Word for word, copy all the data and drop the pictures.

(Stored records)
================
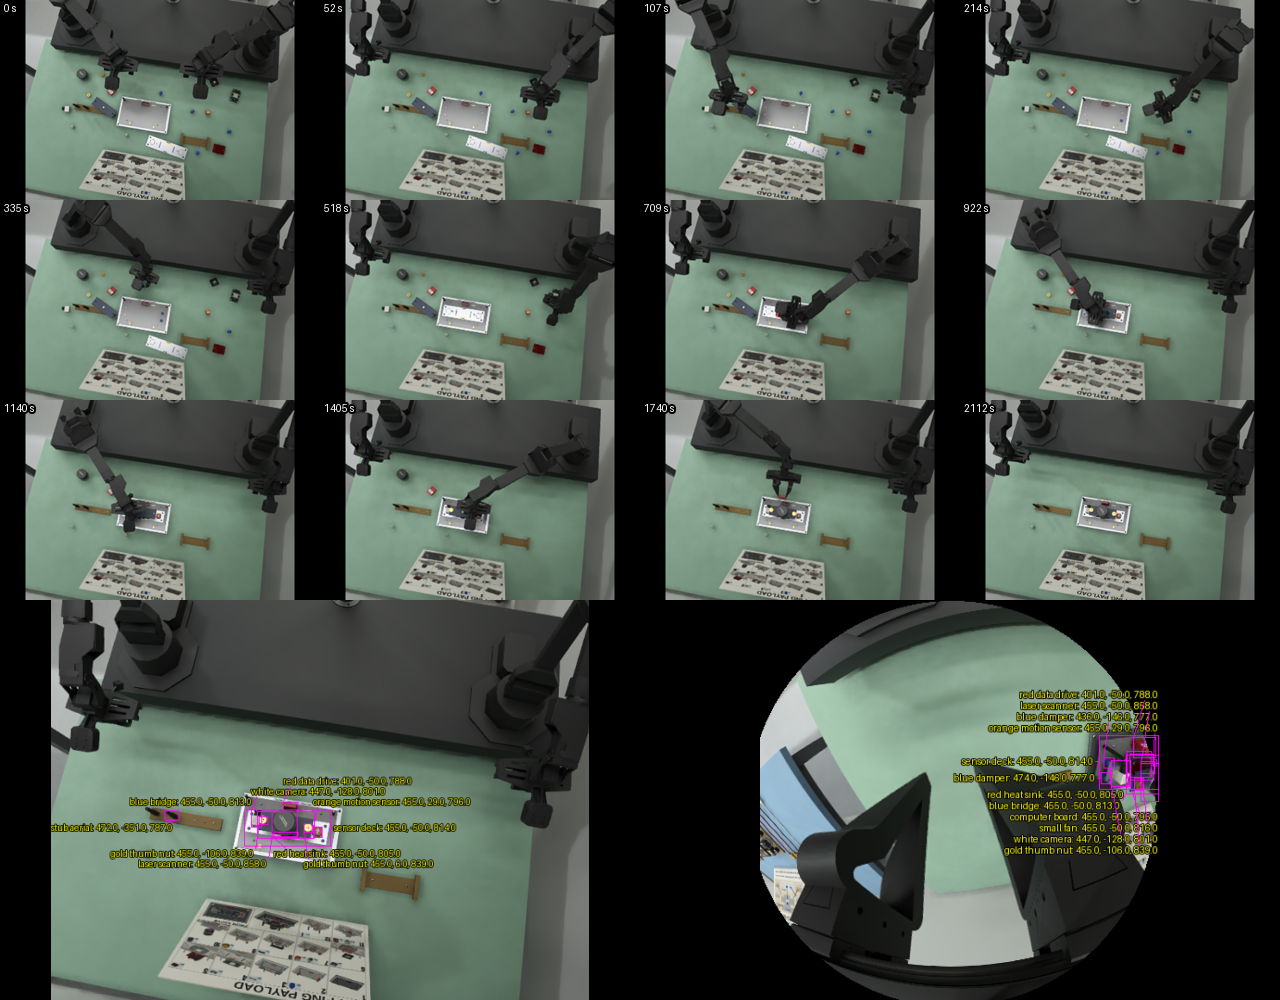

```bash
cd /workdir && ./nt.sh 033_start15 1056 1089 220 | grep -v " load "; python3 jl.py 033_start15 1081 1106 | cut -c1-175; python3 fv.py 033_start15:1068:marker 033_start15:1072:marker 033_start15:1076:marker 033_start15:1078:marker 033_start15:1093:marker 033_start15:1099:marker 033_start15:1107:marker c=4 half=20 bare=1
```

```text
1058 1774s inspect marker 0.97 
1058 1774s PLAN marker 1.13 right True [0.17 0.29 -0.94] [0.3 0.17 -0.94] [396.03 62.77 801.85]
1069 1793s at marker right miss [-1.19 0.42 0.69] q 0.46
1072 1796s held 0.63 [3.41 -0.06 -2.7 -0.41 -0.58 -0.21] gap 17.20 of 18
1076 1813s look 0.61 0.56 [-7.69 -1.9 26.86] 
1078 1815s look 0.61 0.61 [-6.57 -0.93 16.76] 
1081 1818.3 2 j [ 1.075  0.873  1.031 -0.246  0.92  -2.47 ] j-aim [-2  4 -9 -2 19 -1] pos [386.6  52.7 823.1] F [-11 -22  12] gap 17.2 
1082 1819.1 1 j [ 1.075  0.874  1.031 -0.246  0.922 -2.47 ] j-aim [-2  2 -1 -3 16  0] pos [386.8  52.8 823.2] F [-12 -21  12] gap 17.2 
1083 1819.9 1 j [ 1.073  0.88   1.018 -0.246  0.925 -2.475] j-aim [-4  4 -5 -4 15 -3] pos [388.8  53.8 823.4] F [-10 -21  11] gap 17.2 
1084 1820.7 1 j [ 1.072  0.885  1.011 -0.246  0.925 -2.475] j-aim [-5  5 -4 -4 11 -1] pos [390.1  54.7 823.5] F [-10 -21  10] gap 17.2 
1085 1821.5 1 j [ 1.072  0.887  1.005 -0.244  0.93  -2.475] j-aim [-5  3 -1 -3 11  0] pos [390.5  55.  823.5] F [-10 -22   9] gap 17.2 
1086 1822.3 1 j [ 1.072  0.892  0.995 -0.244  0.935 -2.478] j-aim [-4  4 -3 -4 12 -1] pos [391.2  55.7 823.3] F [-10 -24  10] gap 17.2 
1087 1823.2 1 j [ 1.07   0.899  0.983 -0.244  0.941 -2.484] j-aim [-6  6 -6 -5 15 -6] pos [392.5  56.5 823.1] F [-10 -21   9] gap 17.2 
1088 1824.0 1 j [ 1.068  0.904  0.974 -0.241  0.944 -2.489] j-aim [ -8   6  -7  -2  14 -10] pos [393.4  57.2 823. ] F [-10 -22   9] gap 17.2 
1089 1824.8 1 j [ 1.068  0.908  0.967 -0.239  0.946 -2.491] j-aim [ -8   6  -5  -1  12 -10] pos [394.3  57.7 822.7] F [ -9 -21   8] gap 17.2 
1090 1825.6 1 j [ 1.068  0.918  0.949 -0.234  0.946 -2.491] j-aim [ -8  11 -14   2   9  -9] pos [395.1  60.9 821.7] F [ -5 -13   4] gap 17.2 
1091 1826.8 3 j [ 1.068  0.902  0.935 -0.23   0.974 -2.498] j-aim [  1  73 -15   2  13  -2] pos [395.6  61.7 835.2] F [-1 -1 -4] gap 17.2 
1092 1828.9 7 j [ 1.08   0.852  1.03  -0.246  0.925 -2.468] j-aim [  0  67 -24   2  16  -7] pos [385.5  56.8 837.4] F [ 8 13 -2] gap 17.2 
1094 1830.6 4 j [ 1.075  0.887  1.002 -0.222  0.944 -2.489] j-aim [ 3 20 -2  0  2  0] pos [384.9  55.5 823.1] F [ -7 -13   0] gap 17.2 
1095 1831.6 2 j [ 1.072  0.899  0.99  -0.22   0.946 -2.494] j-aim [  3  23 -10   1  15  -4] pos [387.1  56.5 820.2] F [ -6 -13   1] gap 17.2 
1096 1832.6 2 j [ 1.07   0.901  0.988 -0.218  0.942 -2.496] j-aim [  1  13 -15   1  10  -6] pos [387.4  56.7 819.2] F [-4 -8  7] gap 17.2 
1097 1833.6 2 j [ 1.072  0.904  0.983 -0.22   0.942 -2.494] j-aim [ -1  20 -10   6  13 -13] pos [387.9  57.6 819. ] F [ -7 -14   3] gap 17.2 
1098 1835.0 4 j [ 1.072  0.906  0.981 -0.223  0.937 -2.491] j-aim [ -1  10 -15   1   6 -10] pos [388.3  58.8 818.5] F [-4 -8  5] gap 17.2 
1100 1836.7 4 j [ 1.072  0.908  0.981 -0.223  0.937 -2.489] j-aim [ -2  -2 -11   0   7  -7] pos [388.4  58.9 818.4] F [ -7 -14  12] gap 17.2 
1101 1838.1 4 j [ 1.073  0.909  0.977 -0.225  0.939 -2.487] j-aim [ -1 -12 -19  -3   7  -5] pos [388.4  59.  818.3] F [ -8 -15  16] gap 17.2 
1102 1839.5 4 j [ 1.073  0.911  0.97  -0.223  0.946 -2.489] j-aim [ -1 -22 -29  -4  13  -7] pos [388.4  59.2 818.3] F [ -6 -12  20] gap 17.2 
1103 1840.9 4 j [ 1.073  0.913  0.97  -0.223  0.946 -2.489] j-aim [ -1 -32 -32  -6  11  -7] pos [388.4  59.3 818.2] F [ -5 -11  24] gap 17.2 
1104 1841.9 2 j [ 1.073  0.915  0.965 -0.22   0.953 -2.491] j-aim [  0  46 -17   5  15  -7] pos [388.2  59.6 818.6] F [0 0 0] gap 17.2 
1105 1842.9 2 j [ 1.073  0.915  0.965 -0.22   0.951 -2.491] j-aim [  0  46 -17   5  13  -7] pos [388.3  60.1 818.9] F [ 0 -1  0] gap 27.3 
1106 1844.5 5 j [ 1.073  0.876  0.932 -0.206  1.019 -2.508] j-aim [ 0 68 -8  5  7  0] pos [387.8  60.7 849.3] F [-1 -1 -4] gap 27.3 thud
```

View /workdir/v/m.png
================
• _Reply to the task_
```bash
cd /workdir && ./nt.sh 033_start15 1056 1089 220 | grep -v " load "; python3 jl.py 033_start15 1081 1106 | cut -c1-175; python3 fv.py 033_start15:1068:marker 033_start15:1072:marker 033_start15:1076:marker 033_start15:1078:marker 033_start15:1093:marker 033_start15:1099:marker 033_start15:1107:marker c=4 half=20 bare=1
```

```text
1058 1774s inspect marker 0.97 
1058 1774s PLAN marker 1.13 right True [0.17 0.29 -0.94] [0.3 0.17 -0.94] [396.03 62.77 801.85]
1069 1793s at marker right miss [-1.19 0.42 0.69] q 0.46
1072 1796s held 0.63 [3.41 -0.06 -2.7 -0.41 -0.58 -0.21] gap 17.20 of 18
1076 1813s look 0.61 0.56 [-7.69 -1.9 26.86] 
1078 1815s look 0.61 0.61 [-6.57 -0.93 16.76] 
1081 1818.3 2 j [ 1.075  0.873  1.031 -0.246  0.92  -2.47 ] j-aim [-2  4 -9 -2 19 -1] pos [386.6  52.7 823.1] F [-11 -22  12] gap 17.2 
1082 1819.1 1 j [ 1.075  0.874  1.031 -0.246  0.922 -2.47 ] j-aim [-2  2 -1 -3 16  0] pos [386.8  52.8 823.2] F [-12 -21  12] gap 17.2 
1083 1819.9 1 j [ 1.073  0.88   1.018 -0.246  0.925 -2.475] j-aim [-4  4 -5 -4 15 -3] pos [388.8  53.8 823.4] F [-10 -21  11] gap 17.2 
1084 1820.7 1 j [ 1.072  0.885  1.011 -0.246  0.925 -2.475] j-aim [-5  5 -4 -4 11 -1] pos [390.1  54.7 823.5] F [-10 -21  10] gap 17.2 
1085 1821.5 1 j [ 1.072  0.887  1.005 -0.244  0.93  -2.475] j-aim [-5  3 -1 -3 11  0] pos [390.5  55.  823.5] F [-10 -22   9] gap 17.2 
1086 1822.3 1 j [ 1.072  0.892  0.995 -0.244  0.935 -2.478] j-aim [-4  4 -3 -4 12 -1] pos [391.2  55.7 823.3] F [-10 -24  10] gap 17.2 
1087 1823.2 1 j [ 1.07   0.899  0.983 -0.244  0.941 -2.484] j-aim [-6  6 -6 -5 15 -6] pos [392.5  56.5 823.1] F [-10 -21   9] gap 17.2 
1088 1824.0 1 j [ 1.068  0.904  0.974 -0.241  0.944 -2.489] j-aim [ -8   6  -7  -2  14 -10] pos [393.4  57.2 823. ] F [-10 -22   9] gap 17.2 
1089 1824.8 1 j [ 1.068  0.908  0.967 -0.239  0.946 -2.491] j-aim [ -8   6  -5  -1  12 -10] pos [394.3  57.7 822.7] F [ -9 -21   8] gap 17.2 
1090 1825.6 1 j [ 1.068  0.918  0.949 -0.234  0.946 -2.491] j-aim [ -8  11 -14   2   9  -9] pos [395.1  60.9 821.7] F [ -5 -13   4] gap 17.2 
1091 1826.8 3 j [ 1.068  0.902  0.935 -0.23   0.974 -2.498] j-aim [  1  73 -15   2  13  -2] pos [395.6  61.7 835.2] F [-1 -1 -4] gap 17.2 
1092 1828.9 7 j [ 1.08   0.852  1.03  -0.246  0.925 -2.468] j-aim [  0  67 -24   2  16  -7] pos [385.5  56.8 837.4] F [ 8 13 -2] gap 17.2 
1094 1830.6 4 j [ 1.075  0.887  1.002 -0.222  0.944 -2.489] j-aim [ 3 20 -2  0  2  0] pos [384.9  55.5 823.1] F [ -7 -13   0] gap 17.2 
1095 1831.6 2 j [ 1.072  0.899  0.99  -0.22   0.946 -2.494] j-aim [  3  23 -10   1  15  -4] pos [387.1  56.5 820.2] F [ -6 -13   1] gap 17.2 
1096 1832.6 2 j [ 1.07   0.901  0.988 -0.218  0.942 -2.496] j-aim [  1  13 -15   1  10  -6] pos [387.4  56.7 819.2] F [-4 -8  7] gap 17.2 
1097 1833.6 2 j [ 1.072  0.904  0.983 -0.22   0.942 -2.494] j-aim [ -1  20 -10   6  13 -13] pos [387.9  57.6 819. ] F [ -7 -14   3] gap 17.2 
1098 1835.0 4 j [ 1.072  0.906  0.981 -0.223  0.937 -2.491] j-aim [ -1  10 -15   1   6 -10] pos [388.3  58.8 818.5] F [-4 -8  5] gap 17.2 
1100 1836.7 4 j [ 1.072  0.908  0.981 -0.223  0.937 -2.489] j-aim [ -2  -2 -11   0   7  -7] pos [388.4  58.9 818.4] F [ -7 -14  12] gap 17.2 
1101 1838.1 4 j [ 1.073  0.909  0.977 -0.225  0.939 -2.487] j-aim [ -1 -12 -19  -3   7  -5] pos [388.4  59.  818.3] F [ -8 -15  16] gap 17.2 
1102 1839.5 4 j [ 1.073  0.911  0.97  -0.223  0.946 -2.489] j-aim [ -1 -22 -29  -4  13  -7] pos [388.4  59.2 818.3] F [ -6 -12  20] gap 17.2 
1103 1840.9 4 j [ 1.073  0.913  0.97  -0.223  0.946 -2.489] j-aim [ -1 -32 -32  -6  11  -7] pos [388.4  59.3 818.2] F [ -5 -11  24] gap 17.2 
1104 1841.9 2 j [ 1.073  0.915  0.965 -0.22   0.953 -2.491] j-aim [  0  46 -17   5  15  -7] pos [388.2  59.6 818.6] F [0 0 0] gap 17.2 
1105 1842.9 2 j [ 1.073  0.915  0.965 -0.22   0.951 -2.491] j-aim [  0  46 -17   5  13  -7] pos [388.3  60.1 818.9] F [ 0 -1  0] gap 27.3 
1106 1844.5 5 j [ 1.073  0.876  0.932 -0.206  1.019 -2.508] j-aim [ 0 68 -8  5  7  0] pos [387.8  60.7 849.3] F [-1 -1 -4] gap 27.3 thud
```

View /workdir/v/m.png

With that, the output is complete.